Elegy (Bran and Manannan)
The God in the Sea Greets Bran
In the Land of the Waves
(from the Eighth-Century Irish “Voyage of Bran”)
transl. Seamus Heaney
When Bran and his companions had been at sea for two days and two nights, they saw a man in a chariot coming toward them over the sea. The man sang to them and made himself known, saying he was Manannan. These are some of the verses he sang:
Bran is astonished at the beauty of the waters;
his coracle lifts on the clear wave.
I ride where he rows; my chariot plunges, I
surge through a blossoming plain.
Bran rolls with his boat, the sea lifts and
lays him, he leans to the prow.
My chariot axle threshes a surf of wildflowers,
my wheels are spattered with flower juice.
Bran sees the backs of the waves like the quick
backs of dolphins; the sea surface glitters.
I see greensward, wild roses and clover,
the pelt of the grazing.
You look and next thing salmon leap out
of the foam; mother-wet silver.
They are my calves, my calves’ licks, my
lambs, my bleating cavorters.
One chariot, one charioteer—me at full tilt—
that’s all you can see.
You are blind to what’s here. The land is a drumming
of hoofbeats, a mane-flow, a host at full gallop.

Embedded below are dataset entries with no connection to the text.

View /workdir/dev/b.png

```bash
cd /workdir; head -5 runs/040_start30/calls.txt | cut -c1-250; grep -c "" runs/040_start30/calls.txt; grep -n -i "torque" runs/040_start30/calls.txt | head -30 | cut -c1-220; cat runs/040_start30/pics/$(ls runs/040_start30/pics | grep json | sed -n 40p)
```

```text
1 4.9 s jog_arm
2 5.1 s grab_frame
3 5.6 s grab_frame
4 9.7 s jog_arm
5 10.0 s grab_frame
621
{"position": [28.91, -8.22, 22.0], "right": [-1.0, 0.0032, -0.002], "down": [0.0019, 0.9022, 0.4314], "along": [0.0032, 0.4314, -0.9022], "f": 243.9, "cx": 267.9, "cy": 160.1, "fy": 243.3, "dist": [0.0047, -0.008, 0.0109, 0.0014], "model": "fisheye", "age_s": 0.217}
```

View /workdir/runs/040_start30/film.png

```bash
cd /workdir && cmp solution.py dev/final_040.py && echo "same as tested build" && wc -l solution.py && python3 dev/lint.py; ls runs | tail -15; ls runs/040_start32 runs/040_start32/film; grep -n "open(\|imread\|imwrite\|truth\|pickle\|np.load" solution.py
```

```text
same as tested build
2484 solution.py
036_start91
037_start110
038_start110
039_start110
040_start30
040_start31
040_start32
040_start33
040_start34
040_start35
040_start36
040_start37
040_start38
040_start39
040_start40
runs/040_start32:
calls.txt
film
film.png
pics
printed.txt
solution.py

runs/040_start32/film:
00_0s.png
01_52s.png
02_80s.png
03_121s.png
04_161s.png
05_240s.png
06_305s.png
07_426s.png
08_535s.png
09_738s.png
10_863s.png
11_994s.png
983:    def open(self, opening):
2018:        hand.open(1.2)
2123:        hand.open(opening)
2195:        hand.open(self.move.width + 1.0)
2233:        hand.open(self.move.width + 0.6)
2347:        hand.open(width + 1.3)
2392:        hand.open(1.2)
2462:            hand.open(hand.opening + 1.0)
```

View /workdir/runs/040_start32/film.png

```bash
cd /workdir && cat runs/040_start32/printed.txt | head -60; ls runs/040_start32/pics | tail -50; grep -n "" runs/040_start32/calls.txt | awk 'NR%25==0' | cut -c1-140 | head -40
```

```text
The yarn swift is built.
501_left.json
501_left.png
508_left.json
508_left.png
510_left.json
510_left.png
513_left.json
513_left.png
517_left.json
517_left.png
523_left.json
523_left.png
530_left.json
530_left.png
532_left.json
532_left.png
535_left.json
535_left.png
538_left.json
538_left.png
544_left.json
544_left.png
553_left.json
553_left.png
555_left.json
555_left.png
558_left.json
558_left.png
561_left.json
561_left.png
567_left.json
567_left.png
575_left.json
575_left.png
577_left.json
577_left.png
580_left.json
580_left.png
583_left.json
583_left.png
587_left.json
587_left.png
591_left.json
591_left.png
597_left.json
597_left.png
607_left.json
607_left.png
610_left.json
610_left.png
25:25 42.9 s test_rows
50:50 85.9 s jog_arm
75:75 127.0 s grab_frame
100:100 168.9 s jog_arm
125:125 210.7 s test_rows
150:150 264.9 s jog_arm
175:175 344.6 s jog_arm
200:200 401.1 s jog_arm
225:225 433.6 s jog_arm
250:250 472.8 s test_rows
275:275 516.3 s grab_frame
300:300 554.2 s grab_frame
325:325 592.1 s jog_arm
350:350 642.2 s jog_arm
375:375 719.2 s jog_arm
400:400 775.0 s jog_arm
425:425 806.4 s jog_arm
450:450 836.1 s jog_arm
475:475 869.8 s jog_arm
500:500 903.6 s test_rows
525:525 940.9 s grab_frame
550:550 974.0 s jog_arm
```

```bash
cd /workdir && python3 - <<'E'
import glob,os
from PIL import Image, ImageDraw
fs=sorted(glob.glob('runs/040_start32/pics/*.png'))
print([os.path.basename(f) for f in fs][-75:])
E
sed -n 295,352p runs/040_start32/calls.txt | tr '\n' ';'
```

The land is immense, we swarm in its
bounty, it flourishes for us.
You are welcome; from the prow, gather up
the fruit of the branches.
Men and women, lovely, at ease among
windfalls. No sin and no forcing.
They rise off the forest floor, they pour
out the wine.
We are from the beginning, won’t grow
old or go under the earth.
We cannot imagine debility; we
are unmarked by guilt.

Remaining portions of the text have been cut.